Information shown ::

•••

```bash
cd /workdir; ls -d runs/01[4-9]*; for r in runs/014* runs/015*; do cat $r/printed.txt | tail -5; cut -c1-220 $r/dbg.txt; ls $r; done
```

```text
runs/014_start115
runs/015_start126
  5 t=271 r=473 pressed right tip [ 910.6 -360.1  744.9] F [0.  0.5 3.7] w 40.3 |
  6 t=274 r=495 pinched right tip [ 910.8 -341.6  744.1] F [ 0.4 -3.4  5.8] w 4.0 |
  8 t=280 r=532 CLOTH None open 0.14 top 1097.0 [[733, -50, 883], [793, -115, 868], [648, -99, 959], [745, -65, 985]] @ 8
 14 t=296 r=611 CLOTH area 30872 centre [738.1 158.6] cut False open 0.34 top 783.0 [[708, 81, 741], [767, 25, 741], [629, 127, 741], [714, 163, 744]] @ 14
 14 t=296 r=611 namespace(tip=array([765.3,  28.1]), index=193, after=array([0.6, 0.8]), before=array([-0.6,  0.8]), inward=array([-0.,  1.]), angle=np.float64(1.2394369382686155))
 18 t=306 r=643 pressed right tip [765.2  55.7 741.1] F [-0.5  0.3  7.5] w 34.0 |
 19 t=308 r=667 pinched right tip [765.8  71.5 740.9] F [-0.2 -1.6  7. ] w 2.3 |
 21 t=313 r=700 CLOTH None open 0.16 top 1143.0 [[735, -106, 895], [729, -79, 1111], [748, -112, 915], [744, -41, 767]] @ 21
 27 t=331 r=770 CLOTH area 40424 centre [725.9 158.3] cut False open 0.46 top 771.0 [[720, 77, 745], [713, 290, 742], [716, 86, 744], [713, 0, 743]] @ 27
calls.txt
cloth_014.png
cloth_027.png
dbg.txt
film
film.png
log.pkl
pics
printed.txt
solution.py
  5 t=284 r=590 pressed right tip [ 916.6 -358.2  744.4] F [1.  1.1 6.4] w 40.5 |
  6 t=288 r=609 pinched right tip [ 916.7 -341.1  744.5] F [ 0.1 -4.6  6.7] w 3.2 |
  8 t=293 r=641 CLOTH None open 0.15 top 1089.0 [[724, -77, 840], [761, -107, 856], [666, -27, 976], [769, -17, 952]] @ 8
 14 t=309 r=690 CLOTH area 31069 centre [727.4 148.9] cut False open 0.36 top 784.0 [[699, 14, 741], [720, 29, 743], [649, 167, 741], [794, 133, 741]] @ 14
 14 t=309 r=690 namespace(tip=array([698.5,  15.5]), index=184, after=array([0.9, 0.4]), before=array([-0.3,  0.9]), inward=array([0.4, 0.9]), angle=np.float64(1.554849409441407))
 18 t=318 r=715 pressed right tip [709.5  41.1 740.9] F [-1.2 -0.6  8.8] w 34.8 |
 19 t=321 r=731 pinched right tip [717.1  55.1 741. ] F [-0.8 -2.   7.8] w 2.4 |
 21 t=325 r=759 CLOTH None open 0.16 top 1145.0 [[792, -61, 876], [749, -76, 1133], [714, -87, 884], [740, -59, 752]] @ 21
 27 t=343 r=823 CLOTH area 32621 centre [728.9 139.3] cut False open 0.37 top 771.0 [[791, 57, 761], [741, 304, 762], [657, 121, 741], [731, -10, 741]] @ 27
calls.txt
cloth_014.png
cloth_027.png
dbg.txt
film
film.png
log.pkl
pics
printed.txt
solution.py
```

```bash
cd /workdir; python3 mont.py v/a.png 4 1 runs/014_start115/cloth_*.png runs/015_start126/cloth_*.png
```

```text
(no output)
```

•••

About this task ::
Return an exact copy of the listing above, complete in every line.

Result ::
```bash
cd /workdir; ls -d runs/01[4-9]*; for r in runs/014* runs/015*; do cat $r/printed.txt | tail -5; cut -c1-220 $r/dbg.txt; ls $r; done
```

```text
runs/014_start115
runs/015_start126
  5 t=271 r=473 pressed right tip [ 910.6 -360.1  744.9] F [0.  0.5 3.7] w 40.3 |
  6 t=274 r=495 pinched right tip [ 910.8 -341.6  744.1] F [ 0.4 -3.4  5.8] w 4.0 |
  8 t=280 r=532 CLOTH None open 0.14 top 1097.0 [[733, -50, 883], [793, -115, 868], [648, -99, 959], [745, -65, 985]] @ 8
 14 t=296 r=611 CLOTH area 30872 centre [738.1 158.6] cut False open 0.34 top 783.0 [[708, 81, 741], [767, 25, 741], [629, 127, 741], [714, 163, 744]] @ 14
 14 t=296 r=611 namespace(tip=array([765.3,  28.1]), index=193, after=array([0.6, 0.8]), before=array([-0.6,  0.8]), inward=array([-0.,  1.]), angle=np.float64(1.2394369382686155))
 18 t=306 r=643 pressed right tip [765.2  55.7 741.1] F [-0.5  0.3  7.5] w 34.0 |
 19 t=308 r=667 pinched right tip [765.8  71.5 740.9] F [-0.2 -1.6  7. ] w 2.3 |
 21 t=313 r=700 CLOTH None open 0.16 top 1143.0 [[735, -106, 895], [729, -79, 1111], [748, -112, 915], [744, -41, 767]] @ 21
 27 t=331 r=770 CLOTH area 40424 centre [725.9 158.3] cut False open 0.46 top 771.0 [[720, 77, 745], [713, 290, 742], [716, 86, 744], [713, 0, 743]] @ 27
calls.txt
cloth_014.png
cloth_027.png
dbg.txt
film
film.png
log.pkl
pics
printed.txt
solution.py
  5 t=284 r=590 pressed right tip [ 916.6 -358.2  744.4] F [1.  1.1 6.4] w 40.5 |
  6 t=288 r=609 pinched right tip [ 916.7 -341.1  744.5] F [ 0.1 -4.6  6.7] w 3.2 |
  8 t=293 r=641 CLOTH None open 0.15 top 1089.0 [[724, -77, 840], [761, -107, 856], [666, -27, 976], [769, -17, 952]] @ 8
 14 t=309 r=690 CLOTH area 31069 centre [727.4 148.9] cut False open 0.36 top 784.0 [[699, 14, 741], [720, 29, 743], [649, 167, 741], [794, 133, 741]] @ 14
 14 t=309 r=690 namespace(tip=array([698.5,  15.5]), index=184, after=array([0.9, 0.4]), before=array([-0.3,  0.9]), inward=array([0.4, 0.9]), angle=np.float64(1.554849409441407))
 18 t=318 r=715 pressed right tip [709.5  41.1 740.9] F [-1.2 -0.6  8.8] w 34.8 |
 19 t=321 r=731 pinched right tip [717.1  55.1 741. ] F [-0.8 -2.   7.8] w 2.4 |
 21 t=325 r=759 CLOTH None open 0.16 top 1145.0 [[792, -61, 876], [749, -76, 1133], [714, -87, 884], [740, -59, 752]] @ 21
 27 t=343 r=823 CLOTH area 32621 centre [728.9 139.3] cut False open 0.37 top 771.0 [[791, 57, 761], [741, 304, 762], [657, 121, 741], [731, -10, 741]] @ 27
calls.txt
cloth_014.png
cloth_027.png
dbg.txt
film
film.png
log.pkl
pics
printed.txt
solution.py
```

```bash
cd /workdir; python3 mont.py v/a.png 4 1 runs/014_start115/cloth_*.png runs/015_start126/cloth_*.png
```

```text
(no output)
```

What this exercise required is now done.